Sometimes, you think it might be nice if your husband would express thanks and admiration for how spiritual you are. You work hard at it, and it would be nice to be recognized. God’s work is important, and it would be nice if my husband valued that part of me more, you think. But I suppose it’s wrong for me to want that. I should learn to be content with what I have.

Instead, your husband complains about sex. He always seems to want something new, something different. Or he wants sex more often. Or he wants you to act more, well, slutty. He wants more, more, more, and every time he asks for more, you feel like somehow, you just aren’t enough.

I’m just not one of those women, you think. I’m not as sexual as he thinks I should be. I’d be perfectly happy in my marriage if he would just stop complaining about sex. There’s nothing wrong with our marriage or our sex life. The problem is him. He has these ridiculous ideas he got from watching porn all those years ago. If he would just work on being more spiritual and less sex-obsessed, he would be happy, too. He should work on being more content with what he has instead of wanting something I don’t have to give. Why does he insist that there’s something wrong with our marriage when there isn’t?

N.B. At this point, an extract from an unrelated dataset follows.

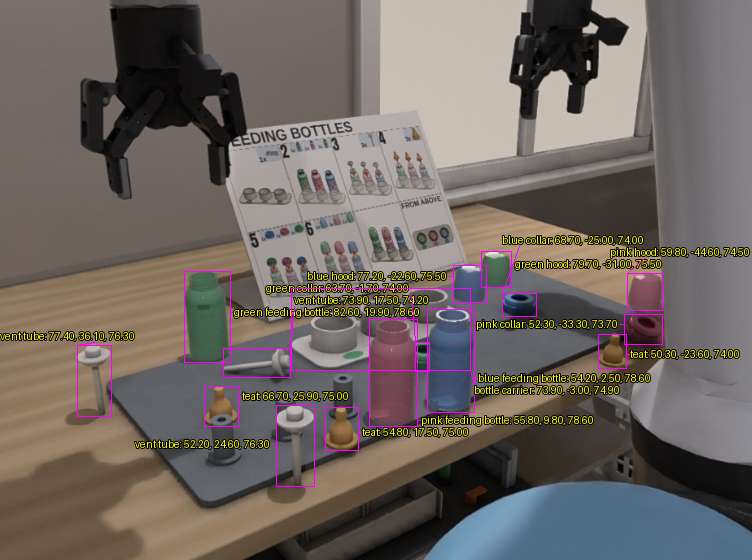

The guys you dated in college were always trying to get some sex, so you know that sex is too much of an obsession for guys anyway. You can’t even bend down to pull a pie out of the oven without feeling your husband’s eyes on your rear end. What is wrong with that man? you think. Is that all he ever thinks about? You’ve had to start changing clothes in the bathroom just to avoid encouraging him to think you might be interested in sex.

You know that there is no problem with the sexual intimacy in your marriage.  You don’t carry any premarital sexual sin or childhood sexual abuse baggage with you. Your parents were never that affectionate in front of you—but then again, why would they have been? There is no “bad teaching” about sex in your upbringing. You learned that sex outside of marriage is bad and that sex inside of marriage is good. And you agree that sex is good. You enjoy it well enough when it happens, but your husband doesn’t even seem satisfied with that. Why can’t he just be happy with what he has? It’s more than lots of husbands have, after all.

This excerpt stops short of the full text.